Selasa, 04 September 2007

Lewat Jalan TOL ...? Gak jamannya lagi!!! Kembangkan Moda Transportasi Masal

Berbeda dengan sebelumnya, Kali ini saya, walaupun saya bukan pengguna jalan Tol yang rutin, sama sekali nggak setuju kalo tariff TOL naik. Bukan dengan alasan solider dengan pengguna jalan tol tapi karena pengaruh investor dalam penentuan kebijakan publik harus dihentikan. Jalan tol harus menjadi bagian dari public service dari pemerintah sebagai kompensasi dari pengenaan pajak kendaraan.

Memang dalam kajian ekonomis para investor akan selalu mengasumsikan bahwa akan ada kenaikan tarif  tol, termasuk juga di dalamnya asumsi-asumsi kenaikan biaya operasional. Yang mesti diperjelas lebih lanjut, bagaimana dengan asumsi KENAIKAN JUMLAH PENGGUNA JALAN TOL. Apakah mereka merevisi asumsi kenaikan pengguna jalan tol, ketika mengajukan revisi tarif tol?

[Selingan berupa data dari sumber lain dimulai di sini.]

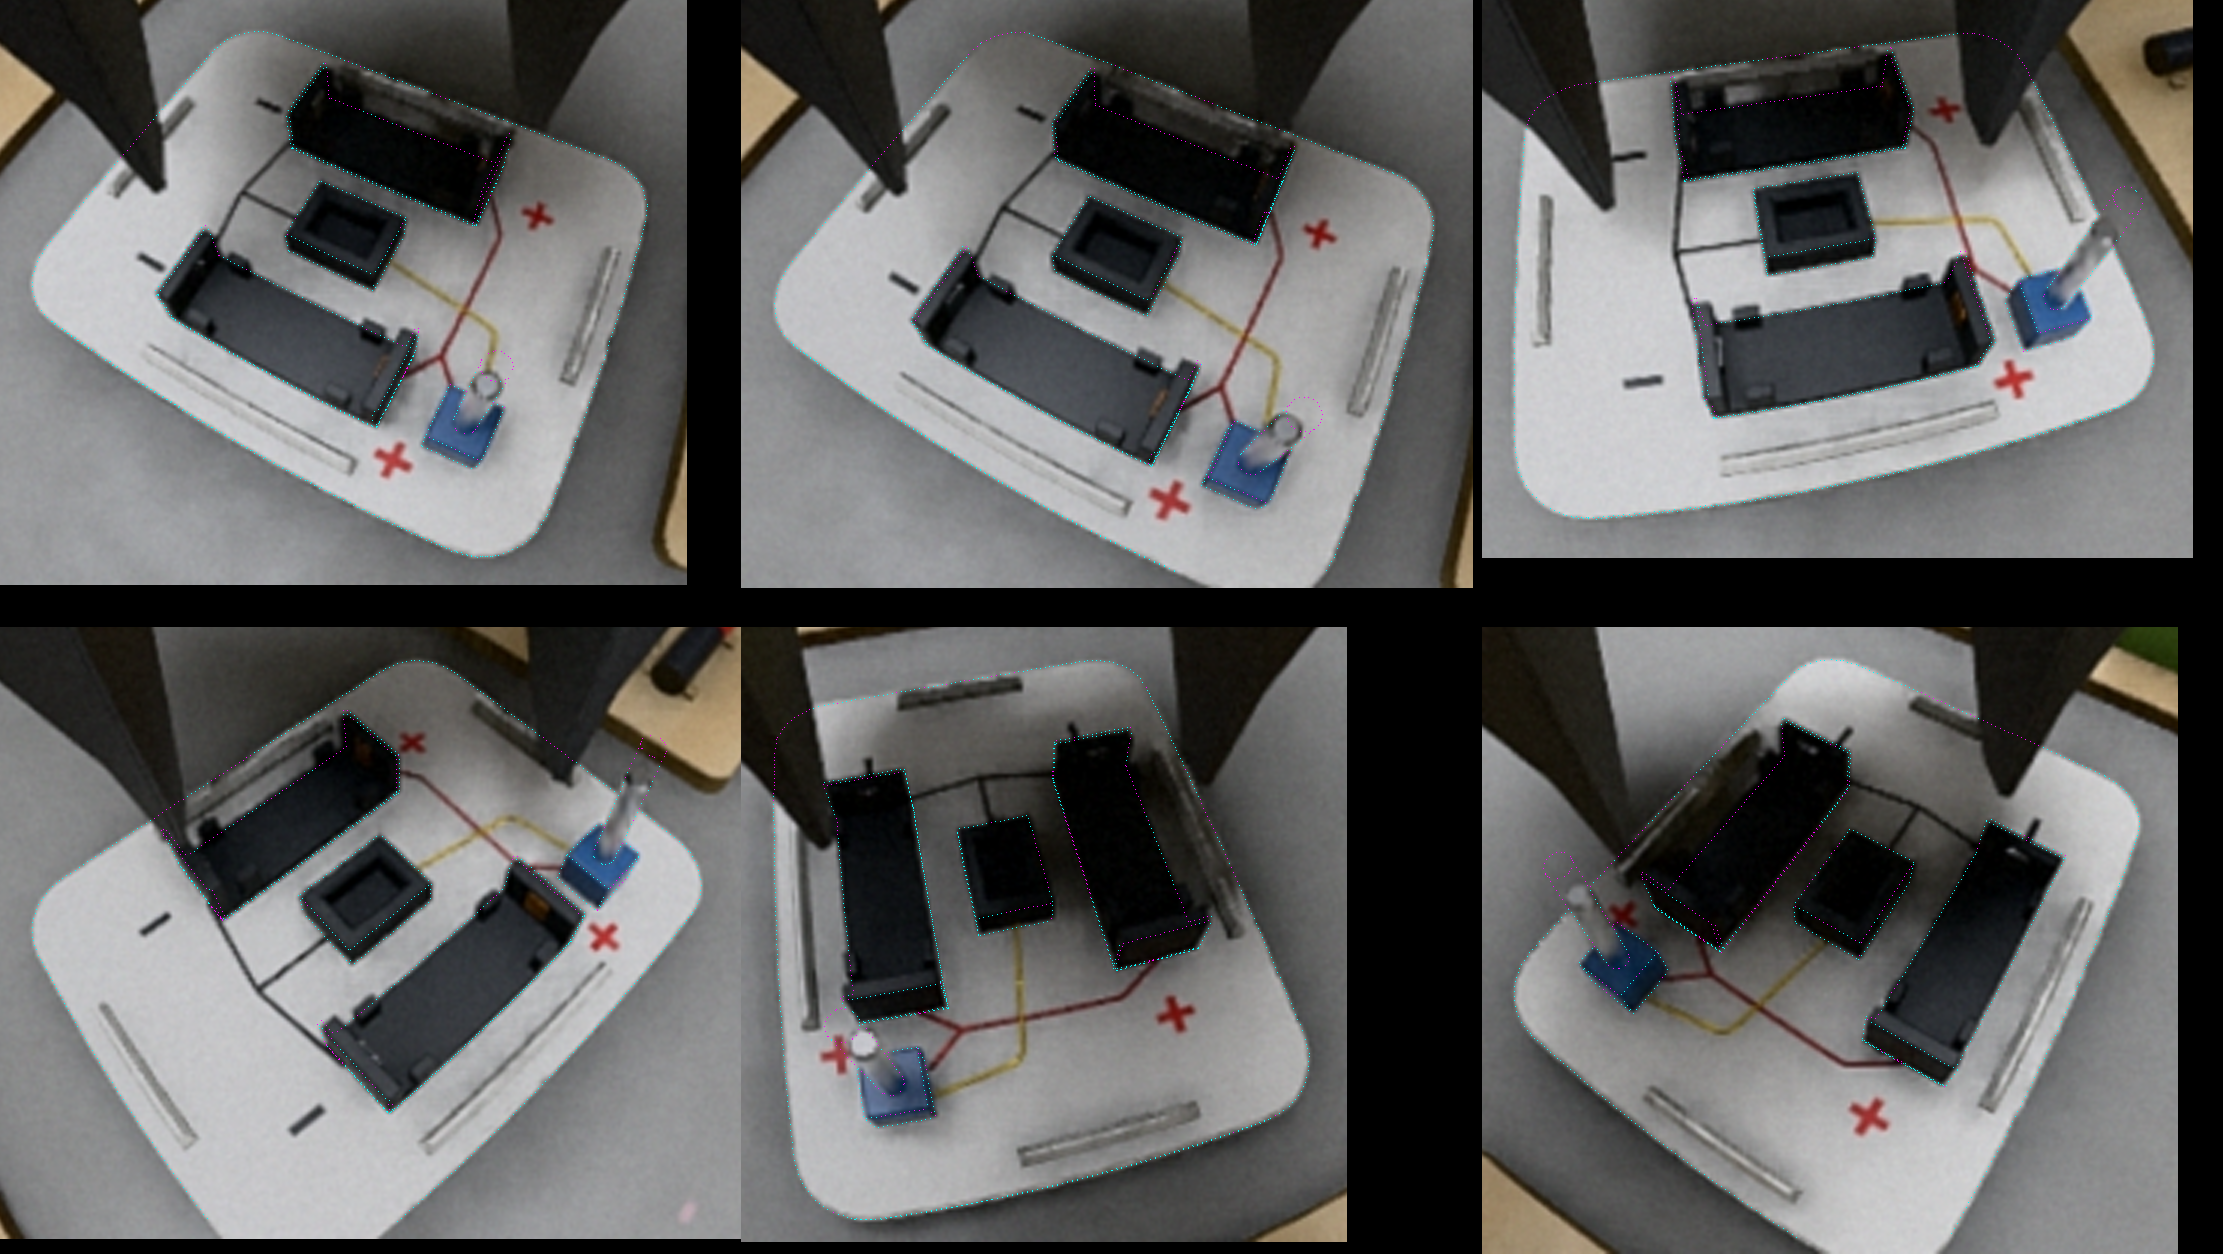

Secara kasat mata, kita akan melihat bahwa prediksi kenaikan pengguna jalan tol “meleset jauh” dalam arti kata asumsi kenaikan pengguna jalan tol yang digunakan saat membuat kelayakan jalan tol, LEBIH KECIL dari  kenyataannya. Buktinya cukup jelas dan bisa dihitung dari tingkat penjualan mobil baru di wilayah Jabotabek dikalikan dengan % asumsi jumlah kendaraan baru yang menggunakan jalan Tol. Kenaikan inilah yang sangat tidak transparan atau pura-pura dilupakan masyarakat terutama para pengambil keputusan atas kebijakan publik. Tidak pernah ada yang menghitung berapa besar pemasukan yang diperoleh investor berkenan dengan kenaikan jumlah pengguna tol. Ini sangat diperlukan agar  didapat angka riel, seberapa besar tarif tol harus naik atau bahkan tarif tol tidak harus dinaikkan karena kenaikan biaya operasional sudah terpenuhi dari tingkat kenaikan pengguna tol. 

Menggunakan jalan Tol atau tidak, tidak bisa dilepaskan dengan kebijakan tentang transportasi publik. Kebijakan transportasi di Indonesia selama ini selalu berorientasi kepada penggunaan alat transportasi pribadi apakah itu kendaraan beroda empat atau beroda dua. Kebijakan transportasi seperti ini sudah selayaknya dihentikan, seiring dengan pertambahan jumlah penduduk terutama di pulau Jawa. Kalau saja kita tetap memegang erat kebijakan transportasi pribadi, maka pemerintah DIHARUSKAN untuk membangun dan membangun terus menerus Jalan Tol, jembatan layang, underpass dan lain-lain yang kesemuanya akan MENGGERUS jumlah LAHAN PERTANIAN atau lahan perhutani. Ini sudah terjadi dan sudah mengakibatkan daya dukung lahan di pulau Jawa menjadi sangat kritis.

Pemerintah sudah selayaknya menghentikan pembangunan jalan tol dan mulai memperhatikan transportasi masal seperti Kereta Api untuk jarak jauh (antar kota antar propinsi - AKAP) dan transportasi masal seperti Monorail, subway/metro dan commuter-railways untuk jarak dekat. Bahasa terangnya, melalui kemacetan yang semakin menggila, masyarakat harus “dibuat jera” untuk menggunakan kendaraan pribadi sehingga secara berangsur-angsur mereka berpindah kepada moda transportasi umum/masal.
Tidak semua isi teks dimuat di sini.